Indonesia rolls out tougher curbs as virus cases skyrocket

AFP , Saturday 3 Jul 2021

Mosques, restaurants and shopping malls were shuttered in virus hotspots around the Muslim-majority country, which recorded more than 25,000 new cases and 539 deaths on Friday

Indonesia
A police officer stops motorists at a check point during the imposition of an emergency restriction to curb the spread of coronavirus outbreak in Jakarta, Indonesia, Saturday, July 3, 2021. AP

Indonesia imposed a partial lockdown Saturday in the capital Jakarta, across the main island of Java and on Bali as the Southeast Asian nation grappled with an unprecedented wave of coronavirus infections.

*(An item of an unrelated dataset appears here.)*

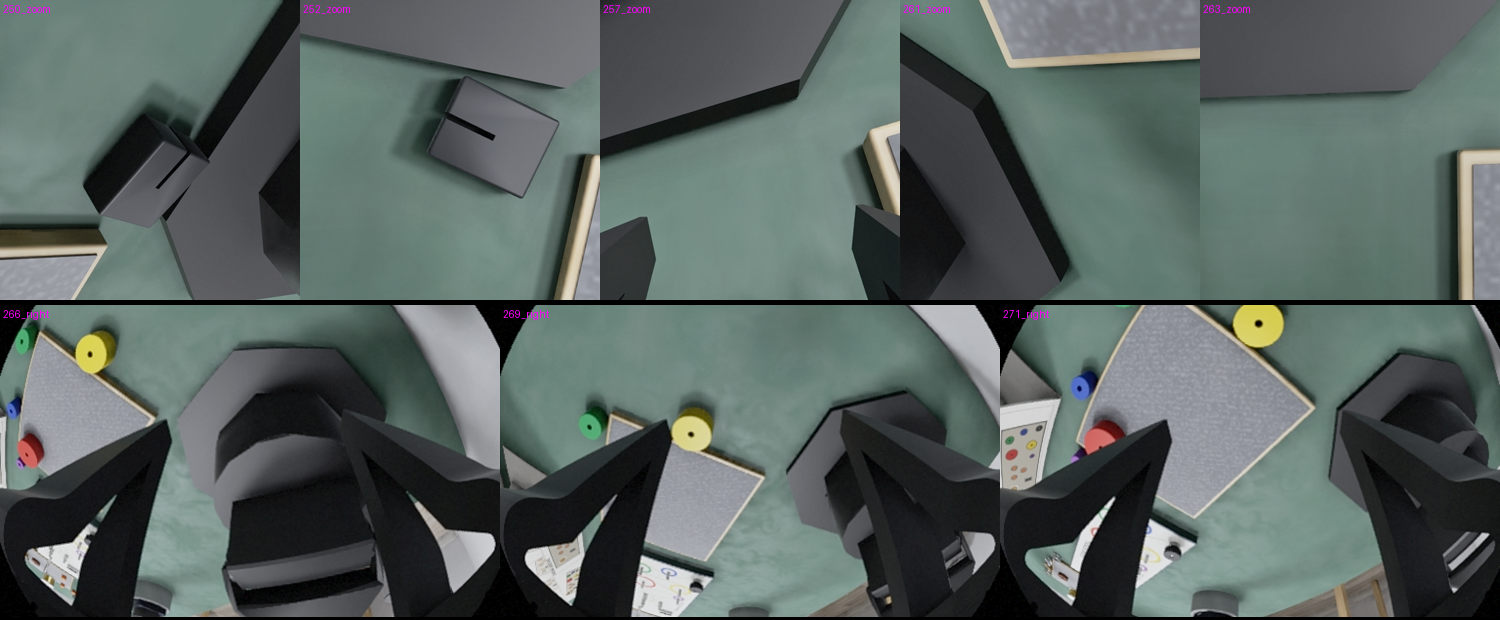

Mosques, restaurants and shopping malls were shuttered in virus hotspots around the Muslim-majority country, which recorded more than 25,000 new cases and 539 deaths on Friday, both new daily records.

Indonesia's daily caseload has more than quadrupled in less than a month. But the country's official tally to date, which stands at 2.2 million cases and 59,534 deaths, is widely believed to be a severe undercount due to low testing.

"The stricter restrictions came too late," said Jakarta resident Maya Puspita Sari.

"Before, people who got Covid-19 were strangers, but now it's also the people closest to me who are infected... The virus is getting so much closer and it's terrifying."

The crisis has pushed Indonesia's creaky healthcare system to the brink of collapse with tents set up in parking lots to handle patients at jammed medical facilities.

Hospital corridors are overflowing with the sick lying on gurneys, and infected patients have been turned away from facilities unable to cope with the influx.

An increasing number of patients are dying at home.

The highly infectious Delta variant of the virus, first identified in India and now present in at least 85 countries, has been driving the recent wave, accounting for more than 80 percent of new cases in some areas, the health ministry has said.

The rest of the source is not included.